4.5 Skin barrier repair effects of quercetin

The pathogenesis and progression of acne are often associated with impaired skin barrier function. Misuse of topical anti-acne medications, excessive cleansing, and certain cosmetics can exacerbate this impairment, leading to increased transepidermal water loss and heightened vulnerability to external stimuli and infections (Takei et al., 2013). This damage to the skin barrier at lesion sites intensifies the inflammatory response and worsens the severity of acne lesions. Therefore, restoring and maintaining skin barrier function is a critical component of effective acne treatment. Quercetin has been shown to enhance skin barrier function by promoting keratinocyte proliferation and differentiation, and by stabilizing intercellular junctions, thereby preventing the invasion of external pathogens (Fitz-Gibbon et al., 2013; Kim et al., 2014).
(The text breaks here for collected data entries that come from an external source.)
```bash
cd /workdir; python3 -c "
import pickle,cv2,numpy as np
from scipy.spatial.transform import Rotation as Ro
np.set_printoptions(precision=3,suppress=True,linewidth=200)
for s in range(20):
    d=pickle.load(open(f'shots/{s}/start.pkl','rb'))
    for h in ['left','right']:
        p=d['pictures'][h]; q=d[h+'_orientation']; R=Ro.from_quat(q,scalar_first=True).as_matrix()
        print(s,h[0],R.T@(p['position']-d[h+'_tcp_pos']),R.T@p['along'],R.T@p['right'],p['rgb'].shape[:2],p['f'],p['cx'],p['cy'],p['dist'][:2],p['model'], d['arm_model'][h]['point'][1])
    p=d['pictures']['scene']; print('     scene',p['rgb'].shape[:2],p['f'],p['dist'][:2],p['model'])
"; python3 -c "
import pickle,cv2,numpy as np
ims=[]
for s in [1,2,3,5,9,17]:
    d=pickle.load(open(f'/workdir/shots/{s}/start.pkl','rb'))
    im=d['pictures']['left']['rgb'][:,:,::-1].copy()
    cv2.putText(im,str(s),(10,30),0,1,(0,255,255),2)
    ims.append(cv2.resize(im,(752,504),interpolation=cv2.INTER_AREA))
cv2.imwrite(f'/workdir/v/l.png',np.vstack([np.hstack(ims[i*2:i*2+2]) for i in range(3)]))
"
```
It has been demonstrated that quercetin improves skin barrier function through the activation of peroxisome proliferator-activated receptor (PPAR)-α and the inhibition of inflammatory cytokines. Moreover, quercetin 3-O-β-D-glucuronide has been found to enhance skin hydration by upregulating the expression of genes related to moisturization in keratinocytes, such as transglutaminase-1 (TGM-1) and hyaluronan synthase (HAS)-1 (Ha et al., 2021). Through these mechanisms, quercetin increases moisture content and lipid layer thickness on the skin surface by upregulating the expression of natural moisturizing factors (NMF) and lipid synthesis-related genes. This results in improved skin hydration and defense capabilities, thereby strengthening the skin barrier, reducing the penetration of external irritants, and protecting against inflammation and infection. Collectively, these effects facilitate the repair of acne lesions and contribute to the restoration of overall skin health. Notably, the restoration of skin barrier function may be influenced by a multitude of factors, including genetics, environment, and lifestyle, which are not fully accounted for in current studies. Therefore, additional human-based clinical data are needed to validate the efficacy of quercetin in restoring skin barrier function.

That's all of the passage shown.